ここは、ヒソヒソとしゃべっているレーン団の皆さんの声に少し耳を傾けながら説明しよう――。
「あの上品な子供たち、いったいどこの家の子だ? 俺の実家なんか未だに手掴みで食べてるってのに……」
「実は僕の家もそうさ。この学院だって、今の学院長が『帝国貴族の文化面での向上を図る』とか言って、ようやくカトラリーを導入したらしいからね。あの子たちはセファロニア貴族かエルトリア貴族の子供なのかも――」
まず、マントの上に出ている双子の顔は幼いながらも整っているうえ、毎日顔を洗い髪もキレイに梳いている。さらに、拙いながらもそれなりにキチンとした所作で食事しているのだ、武骨で知られる帝国貴族の子より品良く見えるふたりのことを、一介の孤児だと思う者は、食堂内にひとりもいなかった。
「――まあ、一緒に食事しているということは、あの女性の小姓や侍女見習いなどではなく、お相手役の貴族……にしては小さすぎるから、彼女と親密な貴族の子、もしくは親族なんだろうね」
そして、その双子の間に、日光菩薩と月光菩薩を脇侍にした薬師如来のごとく、あの真綾がいるのである。
「それにしても、あの超絶美人はいったい何者でゲショ? あれほど美しく気品溢れる人間を、アッシはまだ見たことがないでゲス……」
「……ああ。しかし、それだけではない。卿は感じないか? 〈諸侯級〉の守護者を持つ学院長に勝るとも劣らない、あの桁外れな威圧感を。……昼食代を賭けてもいい、私が思うに、可憐なフローリアンたまとは別属性の、大人な雰囲気をかもし出しているあの長身美女は、おそらく異国の姫君……ブヒ」
――こうして、真綾たちが入り口に現れてから現在に至るまでの間、神々しい美貌と王者の風格を併せ持つ彼女に誰もが気圧され、声をかけようと思うことすらできなかったのだ。……いや、男くさい食堂に降臨した女神様を一秒でも長く見ていたい、同じ空気を吸い続けていたい、そう願った者も多かったに違いない。

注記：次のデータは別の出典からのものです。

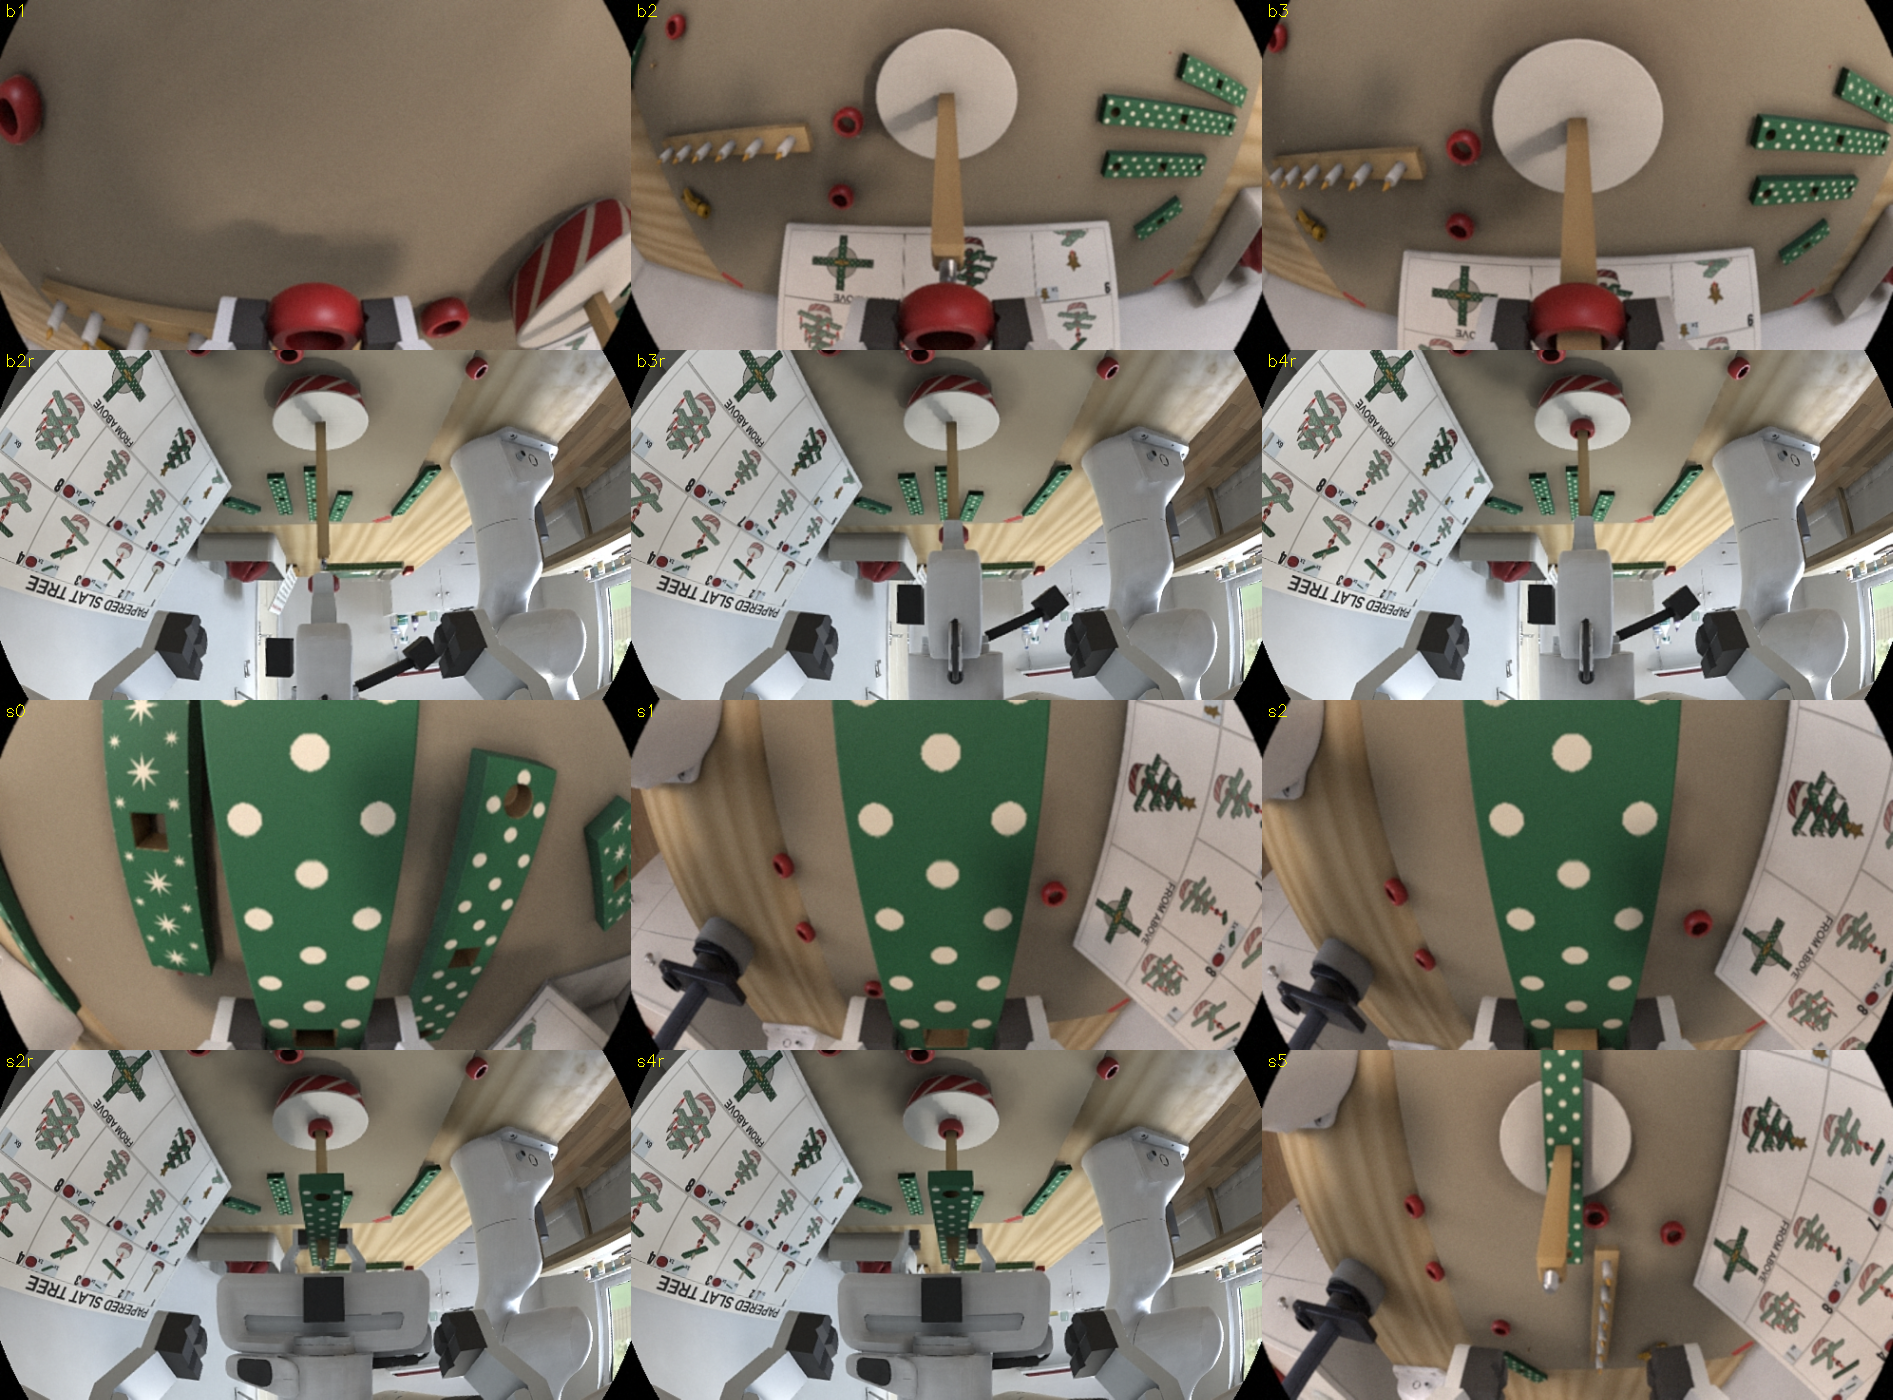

結局、カフェテリア方式の料理カウンターを数周(ヘンゼル一周、グレーテル二周、真綾が五周である)して満足げに帰っていく謎の三人組を、ただ黙って見送ったあと、レーン団を含めた学生全員は醜い言い争いのことなどすっかり忘れ、夢でも見ているような表情で静かに食事し始めるのであった……。